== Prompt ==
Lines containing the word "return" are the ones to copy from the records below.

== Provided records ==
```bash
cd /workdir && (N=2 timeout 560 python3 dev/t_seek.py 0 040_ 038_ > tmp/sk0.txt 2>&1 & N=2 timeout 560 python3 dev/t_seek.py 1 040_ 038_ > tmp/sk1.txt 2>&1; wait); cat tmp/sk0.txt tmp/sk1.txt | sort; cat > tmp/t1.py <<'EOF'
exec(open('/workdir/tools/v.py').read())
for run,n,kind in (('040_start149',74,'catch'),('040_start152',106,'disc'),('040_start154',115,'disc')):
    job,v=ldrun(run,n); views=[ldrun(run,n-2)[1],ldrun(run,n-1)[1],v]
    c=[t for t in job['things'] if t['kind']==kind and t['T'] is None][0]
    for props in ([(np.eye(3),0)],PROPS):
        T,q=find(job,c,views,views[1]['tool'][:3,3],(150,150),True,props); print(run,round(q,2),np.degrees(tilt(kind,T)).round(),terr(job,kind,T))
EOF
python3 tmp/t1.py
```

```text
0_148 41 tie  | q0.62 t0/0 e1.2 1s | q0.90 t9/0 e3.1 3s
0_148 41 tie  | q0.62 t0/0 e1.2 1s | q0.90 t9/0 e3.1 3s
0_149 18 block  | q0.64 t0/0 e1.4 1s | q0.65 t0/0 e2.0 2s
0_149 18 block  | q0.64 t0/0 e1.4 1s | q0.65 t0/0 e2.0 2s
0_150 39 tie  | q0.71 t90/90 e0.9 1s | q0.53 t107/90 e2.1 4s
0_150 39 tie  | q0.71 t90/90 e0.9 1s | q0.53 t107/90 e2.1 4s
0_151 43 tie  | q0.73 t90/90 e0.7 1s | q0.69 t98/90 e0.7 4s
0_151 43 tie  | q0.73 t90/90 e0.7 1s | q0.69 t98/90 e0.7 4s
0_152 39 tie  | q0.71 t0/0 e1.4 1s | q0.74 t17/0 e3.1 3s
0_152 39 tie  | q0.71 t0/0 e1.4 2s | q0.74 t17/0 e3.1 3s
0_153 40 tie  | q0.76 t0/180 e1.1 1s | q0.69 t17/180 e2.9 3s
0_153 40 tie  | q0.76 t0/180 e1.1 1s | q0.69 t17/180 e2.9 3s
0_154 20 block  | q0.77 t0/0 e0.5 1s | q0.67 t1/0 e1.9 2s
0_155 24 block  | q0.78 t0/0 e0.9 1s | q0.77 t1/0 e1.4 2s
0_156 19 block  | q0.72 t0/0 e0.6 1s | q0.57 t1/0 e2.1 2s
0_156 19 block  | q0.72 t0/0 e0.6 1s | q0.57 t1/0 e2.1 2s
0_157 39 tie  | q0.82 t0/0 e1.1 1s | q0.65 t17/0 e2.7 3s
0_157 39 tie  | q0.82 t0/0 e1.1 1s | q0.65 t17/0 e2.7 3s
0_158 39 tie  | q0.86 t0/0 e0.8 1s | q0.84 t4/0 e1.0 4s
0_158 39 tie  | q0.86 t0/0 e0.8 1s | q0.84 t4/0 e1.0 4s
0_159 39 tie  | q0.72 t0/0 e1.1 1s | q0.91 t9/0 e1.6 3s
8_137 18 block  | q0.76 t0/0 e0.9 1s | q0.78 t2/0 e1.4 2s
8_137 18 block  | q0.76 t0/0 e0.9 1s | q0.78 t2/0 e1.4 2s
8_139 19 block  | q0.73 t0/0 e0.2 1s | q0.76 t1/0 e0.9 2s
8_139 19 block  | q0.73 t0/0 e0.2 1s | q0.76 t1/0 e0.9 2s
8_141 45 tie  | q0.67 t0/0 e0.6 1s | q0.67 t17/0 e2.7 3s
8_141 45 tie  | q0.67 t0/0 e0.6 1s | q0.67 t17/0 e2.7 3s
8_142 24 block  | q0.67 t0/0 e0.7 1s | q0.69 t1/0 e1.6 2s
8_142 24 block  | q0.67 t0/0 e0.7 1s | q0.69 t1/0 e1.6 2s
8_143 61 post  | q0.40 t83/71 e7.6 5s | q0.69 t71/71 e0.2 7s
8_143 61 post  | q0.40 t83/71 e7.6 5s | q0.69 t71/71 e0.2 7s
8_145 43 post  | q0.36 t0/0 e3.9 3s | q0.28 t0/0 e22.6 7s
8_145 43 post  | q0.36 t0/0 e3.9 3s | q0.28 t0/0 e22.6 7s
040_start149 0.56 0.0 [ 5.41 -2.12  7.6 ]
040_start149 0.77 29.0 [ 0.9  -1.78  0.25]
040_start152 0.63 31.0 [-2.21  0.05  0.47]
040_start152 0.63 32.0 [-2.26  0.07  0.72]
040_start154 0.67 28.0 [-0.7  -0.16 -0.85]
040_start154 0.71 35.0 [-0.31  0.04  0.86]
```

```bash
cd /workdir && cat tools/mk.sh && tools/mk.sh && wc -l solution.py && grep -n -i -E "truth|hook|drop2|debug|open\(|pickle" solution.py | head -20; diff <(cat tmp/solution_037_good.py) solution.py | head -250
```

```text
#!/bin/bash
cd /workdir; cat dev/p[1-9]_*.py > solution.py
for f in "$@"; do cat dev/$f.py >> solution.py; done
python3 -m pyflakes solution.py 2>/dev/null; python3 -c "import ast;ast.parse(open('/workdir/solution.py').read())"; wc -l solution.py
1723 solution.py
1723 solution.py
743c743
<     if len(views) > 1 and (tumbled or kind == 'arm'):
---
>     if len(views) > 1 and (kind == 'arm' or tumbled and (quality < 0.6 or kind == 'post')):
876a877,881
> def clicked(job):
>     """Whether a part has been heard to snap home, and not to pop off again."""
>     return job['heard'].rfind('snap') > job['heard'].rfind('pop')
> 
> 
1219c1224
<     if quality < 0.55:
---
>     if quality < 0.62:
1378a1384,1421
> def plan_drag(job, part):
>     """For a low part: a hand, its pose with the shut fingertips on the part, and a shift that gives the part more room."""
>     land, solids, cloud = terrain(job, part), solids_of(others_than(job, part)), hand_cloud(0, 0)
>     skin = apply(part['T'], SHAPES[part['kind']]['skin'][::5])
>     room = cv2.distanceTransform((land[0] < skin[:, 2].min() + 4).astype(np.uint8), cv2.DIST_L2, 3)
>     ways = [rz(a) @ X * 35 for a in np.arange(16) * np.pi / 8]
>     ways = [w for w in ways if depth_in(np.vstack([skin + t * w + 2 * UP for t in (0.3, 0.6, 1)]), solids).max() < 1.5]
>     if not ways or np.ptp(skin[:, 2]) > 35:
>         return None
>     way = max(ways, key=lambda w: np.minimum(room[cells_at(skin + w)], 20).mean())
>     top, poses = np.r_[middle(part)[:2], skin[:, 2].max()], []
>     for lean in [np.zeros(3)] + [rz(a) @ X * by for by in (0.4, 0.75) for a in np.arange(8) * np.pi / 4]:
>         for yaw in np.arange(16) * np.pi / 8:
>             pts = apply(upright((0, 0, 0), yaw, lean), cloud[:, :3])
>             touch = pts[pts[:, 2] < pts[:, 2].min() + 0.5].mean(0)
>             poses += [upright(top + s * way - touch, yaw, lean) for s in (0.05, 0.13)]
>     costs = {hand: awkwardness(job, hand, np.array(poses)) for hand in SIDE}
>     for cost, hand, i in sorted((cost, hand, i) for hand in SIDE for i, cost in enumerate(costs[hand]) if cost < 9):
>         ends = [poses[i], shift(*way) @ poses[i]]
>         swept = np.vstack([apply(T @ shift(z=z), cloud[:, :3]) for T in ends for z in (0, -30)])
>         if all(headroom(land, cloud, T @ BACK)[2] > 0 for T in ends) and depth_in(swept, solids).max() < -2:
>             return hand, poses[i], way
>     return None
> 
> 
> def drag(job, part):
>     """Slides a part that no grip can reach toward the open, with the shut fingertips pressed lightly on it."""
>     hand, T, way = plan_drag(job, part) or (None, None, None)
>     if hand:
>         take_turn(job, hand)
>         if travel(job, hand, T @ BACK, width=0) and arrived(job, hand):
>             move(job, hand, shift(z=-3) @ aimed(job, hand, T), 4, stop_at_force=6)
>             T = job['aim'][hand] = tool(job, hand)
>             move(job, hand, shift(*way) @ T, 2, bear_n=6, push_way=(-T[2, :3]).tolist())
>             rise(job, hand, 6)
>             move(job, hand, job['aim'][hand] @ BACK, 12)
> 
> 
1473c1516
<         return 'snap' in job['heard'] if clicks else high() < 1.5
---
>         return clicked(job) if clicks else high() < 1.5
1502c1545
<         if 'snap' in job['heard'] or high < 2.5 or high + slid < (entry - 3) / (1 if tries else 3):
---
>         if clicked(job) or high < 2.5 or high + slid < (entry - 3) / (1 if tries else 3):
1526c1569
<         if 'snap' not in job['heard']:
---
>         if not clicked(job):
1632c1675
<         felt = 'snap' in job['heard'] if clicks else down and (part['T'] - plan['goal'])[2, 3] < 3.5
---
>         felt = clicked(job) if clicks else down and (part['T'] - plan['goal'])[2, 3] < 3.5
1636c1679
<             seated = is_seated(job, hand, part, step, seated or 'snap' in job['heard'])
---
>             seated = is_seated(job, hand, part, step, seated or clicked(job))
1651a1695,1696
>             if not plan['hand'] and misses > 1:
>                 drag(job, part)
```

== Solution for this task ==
>     return job['heard'].rfind('snap') > job['heard'].rfind('pop')
>         return None
>             return hand, poses[i], way
>     return None
<         return 'snap' in job['heard'] if clicks else high() < 1.5
>         return clicked(job) if clicks else high() < 1.5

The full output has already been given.